The only armed men on the premises were Wu, who carried a Glock 22 pistol, and his bodyguard, who was armed with a Steyr MPi69 submachine gun. All the other players had been searched prior to being allowed into the apartment.
Carver first ensured that all four gamblers were sitting upright around the gaming table. He then proceeded into the apartment’s entrance hall and dragged the bodyguard, who was also unconscious, into the living area.
Next, Carver extracted Wu’s Glock pistol from his shoulder holster, placed it in Wu’s hand, and fired three shots: two into the wall directly behind the bodyguard’s unconscious body, and one into the bodyguard’s skull, where, being a low-caliber round, it lodged, killing the bodyguard instantly.
Using the bodyguard’s submachine gun, Carver then fired a series of short bursts around the mah-jongg table, terminating all four men.

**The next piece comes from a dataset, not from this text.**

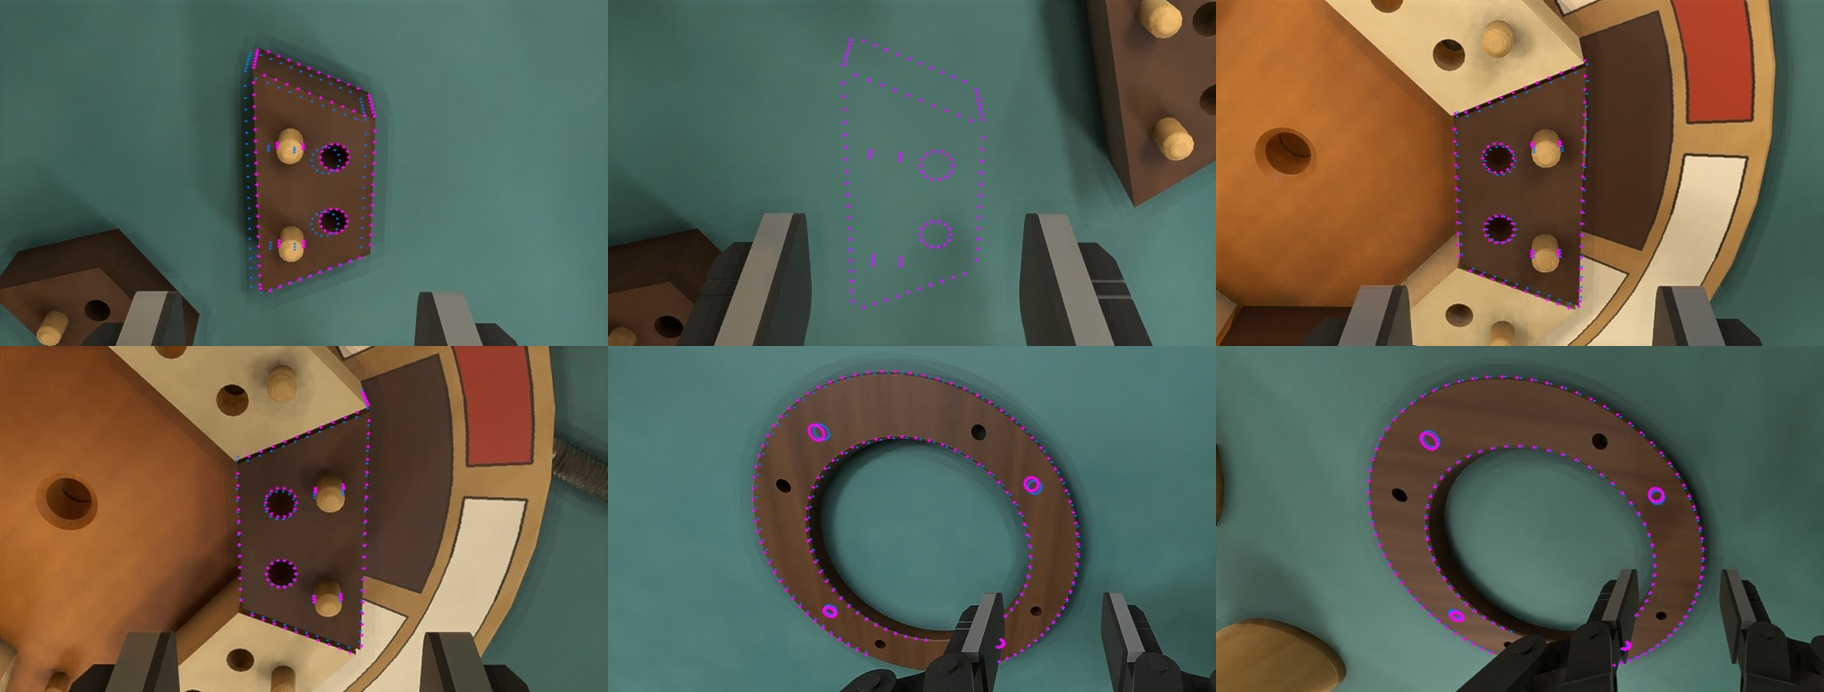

He also ensured that a number of rounds missed their apparent targets and hit the plateglass doors, thereby destroying any trace of the hole he had made to gain access.
Having signaled to the helicopter that he was ready to make his exit, Carver then used the gamblers’ cigarettes (all four had been smoking heavily) to start a fire in the apartment. He retraced his steps back onto the terrace and up to the roof. He had been winched back up into the helicopter before the fire alarm sounded in the apartment, triggering automatic sprinklers, which drenched the living area with water, greatly impeding the subsequent work of forensic investigators.
When police detectives were called to the scene, they concluded that the bodyguard had been hired to carry out Wu’s assassination, but had been killed in the attempt. One zealous forensics officer has attempted to point out various anomalies in the blood-spray patterns and body positions of the victims, but his observations have been ignored. Local police authorities and politicians have been far too busy gloating over the death of a major gangster to worry about the finer details of his demise.
Conclusion: This was a daring plan, executed with exemplary resolve and thoroughness by an operative who acts calmly and with extreme ruthlessness in high-pressure situations. My judgment is that Samuel Carver can be trusted with our most important and sensitive operations, and I would not hesitate to call upon his services in future.